Amid the chaos, thousands escaped from prisons. Police said more than 13,500 inmates broke out across the country. Within a few days only a few hundred had been recaptured.

Several protest leaders distanced themselves from the acts of destruction, describing them as the work of infiltrators, a line repeated on protesters’ social channels. On the streets, some demonstrators formed human chains to shield potential targets, including the entrance to an army camp.

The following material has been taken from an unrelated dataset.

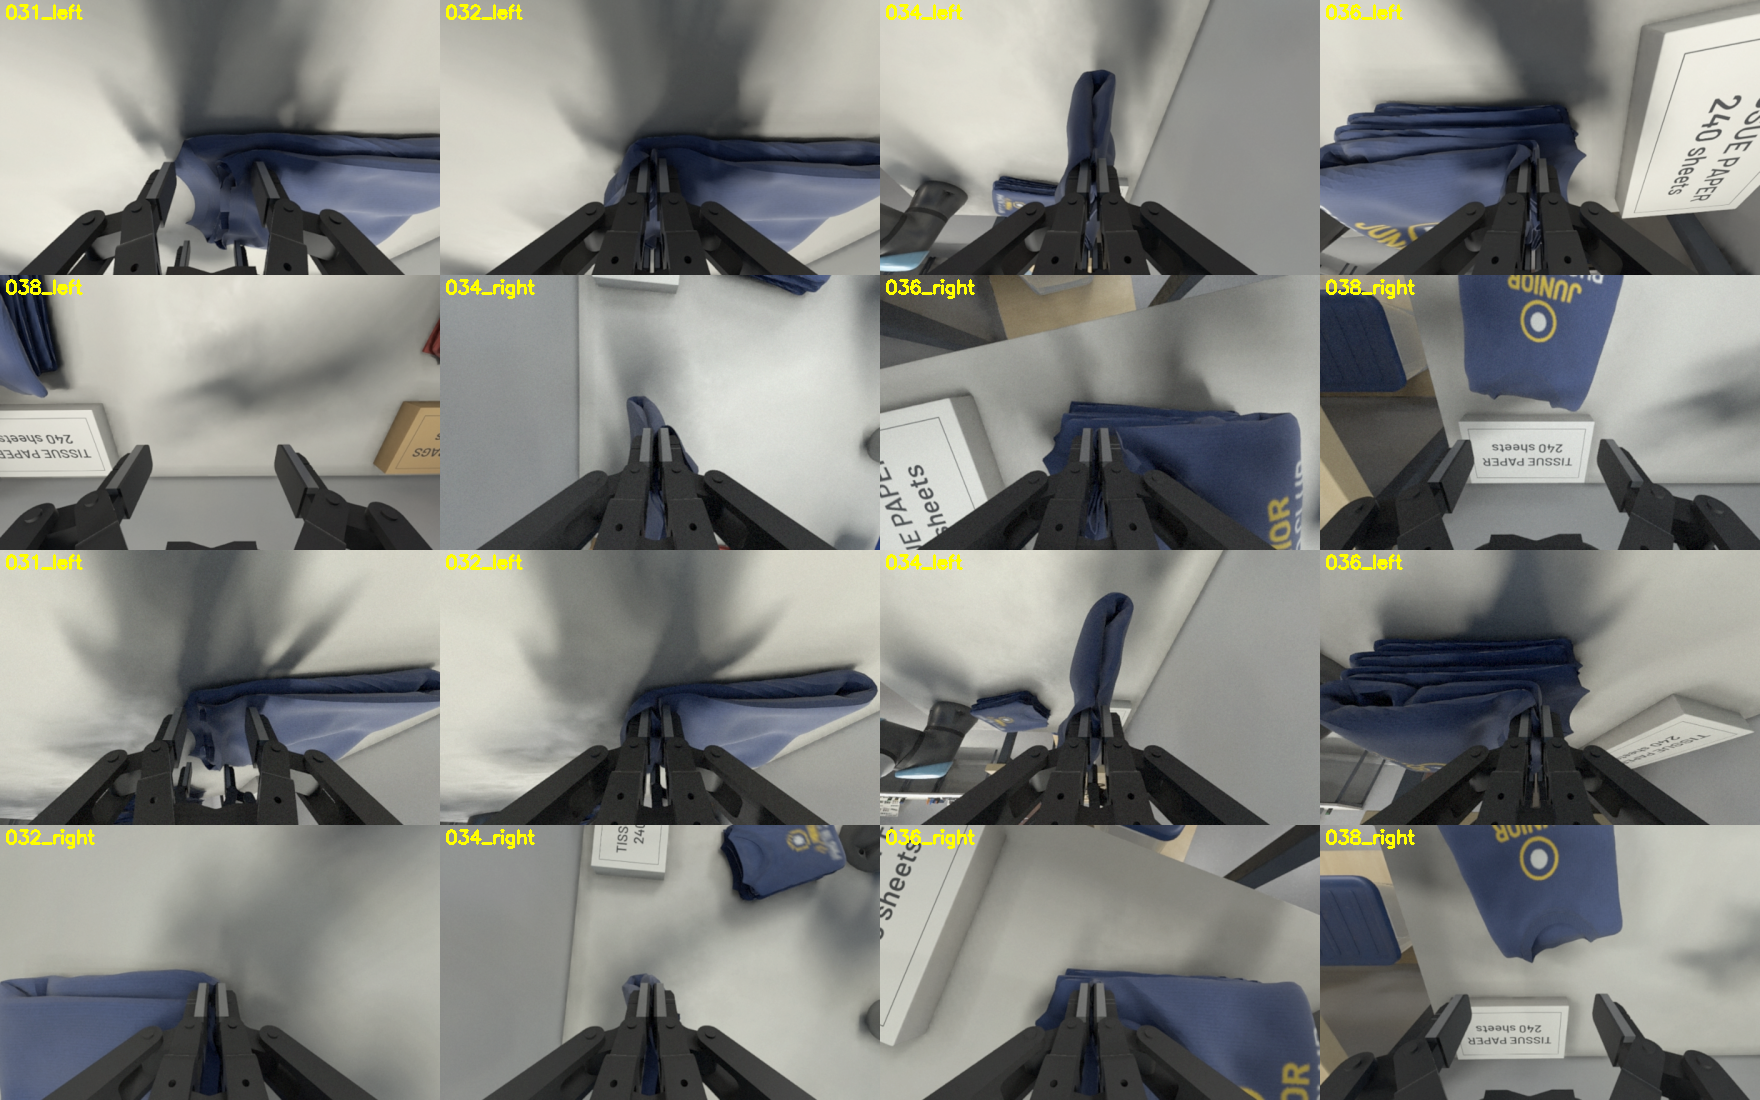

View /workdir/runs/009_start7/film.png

On Friday, 12 September 2025, Sushila Karki, a former chief justice known for anti-corruption rulings, was sworn in as Nepal’s first female prime minister to lead an interim government. That evening President Ram Chandra Poudel dissolved the House of Representatives and set early elections for 5 March 2026.

• • •

Once the curfew eased, I went for a walk. “No to nepo kids,” declares a wall in the city centre. “Revolution is contagious,” answers the wall across the street. Most shops are still shut, and the pavements feel unusually wide in a city that usually moves shoulder to shoulder. Two lost-looking tourists shuffle past. A lone soldier walks the opposite pavement, eyes fixed straight ahead. Now and then a motorbike rattles by, then a couple of army trucks.

Nepal faces two immediate tests. The first is a credible, independent inquiry into the week’s early events. The second, harder one, is to restore young people’s faith in the system and the future by offering real work and education opportunities at home. It does not help that many livelihoods are now at immediate risk. Preliminary estimates suggest the week has left nearly 10,000 people out of work and damage exceeding €18 billion, a sum equal to nearly half the country’s GDP.